Date: 20250626
Docket: A-72-24
Citation: 2025 FCA 126
CORAM: |
STRATAS J.A. ROUSSEL J.A. BIRINGER J.A. |
BETWEEN: |
ATTORNEY GENERAL OF CANADA |
Applicant |
and |
PUBLIC SERVICE ALLIANCE OF CANADA |
Respondent |
Heard at Ottawa, Ontario, on June 26, 2025.
Judgment delivered from the Bench at Ottawa, Ontario, on June 26, 2025.
REASONS FOR JUDGMENT OF THE COURT BY: |
ROUSSEL J.A. |
Date: 20250626
Docket: A-72-24
Citation: 2025 FCA 126
CORAM: |
STRATAS J.A. ROUSSEL J.A. BIRINGER J.A. |
BETWEEN: |
ATTORNEY GENERAL OF CANADA |
Applicant |
and |
PUBLIC SERVICE ALLIANCE OF CANADA |
Respondent |
REASONS FOR JUDGMENT OF THE COURT
(Delivered from the Bench at Ottawa, Ontario, on June 26, 2025).
ROUSSEL J.A.
[1] The Attorney General of Canada is seeking judicial review of a decision of the Federal Public Sector Labour Relations and Employment Board dated January 24, 2024 (2024 FPSLREB 10). In its decision, the Board dismissed the employer’s application for an order declaring 39 health and safety officer positions excluded from the Technical Services Group bargaining unit of the Public Service Alliance of Canada.

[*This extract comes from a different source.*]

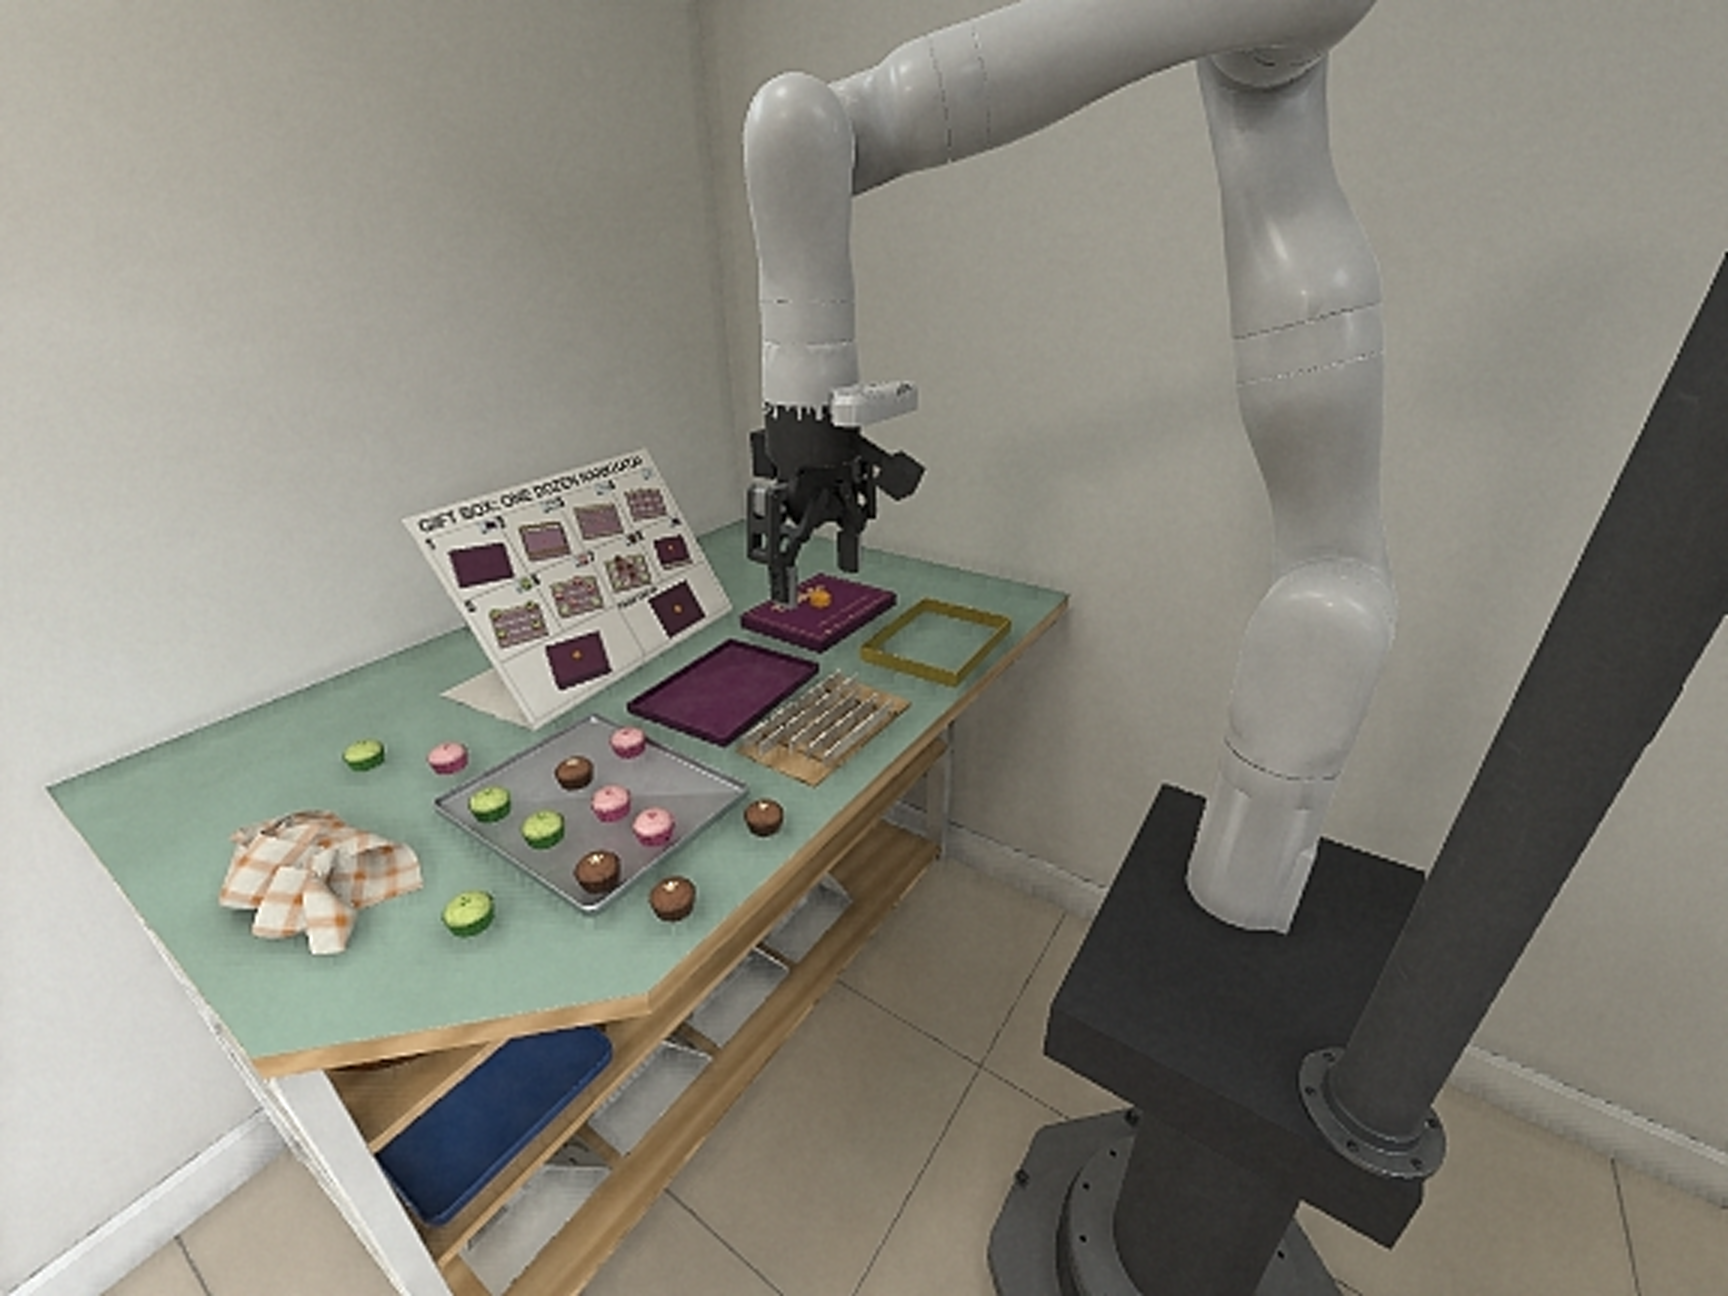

[2] The employer alleged that the positions should be declared managerial or confidential under paragraph 59(1)(g) of the Federal Public Sector Labour Relations Act, S.C. 2003, c. 22, s. 2 (FPSLRA) for reasons of conflict of interest or by reason of their duties and responsibilities to the employer. In particular, the employer alleged that the inherent nature of the health and safety officer’s work under Part II of the Canada Labour Code, R.S.C. 1985, c. L-2 conflicted with their membership in the bargaining unit.
[3] The Board determined that the employer had provided neither cogent evidence nor objective facts from which practical judgments or logical inferences could be drawn that the disputed positions should be excluded from the bargaining unit for reasons of conflict of interest or because their duties and responsibilities were incompatible with being members of the bargaining unit.
[4] Before this Court, in substance, the Attorney General argues that the Board’s decision is unreasonable in three respects. First, the Board misapplied the test for finding a conflict of interest. Second, the Board failed to meaningfully grapple with the employer’s primary argument that where the health and safety officers exercise their functions, they are required to make findings and issue directions that might be contrary to the interests of the bargaining agent with which they are affiliated or its members. Third, in misapprehending the evidence before it, and making no reference to the Code’s statutory scheme, the Board mischaracterized the role of health and safety officers.
[5] We are all of the view that the Board’s decision is reasonable within the meaning of Canada (Minister of Citizenship and Immigration) v. Vavilov, 2019 SCC 65.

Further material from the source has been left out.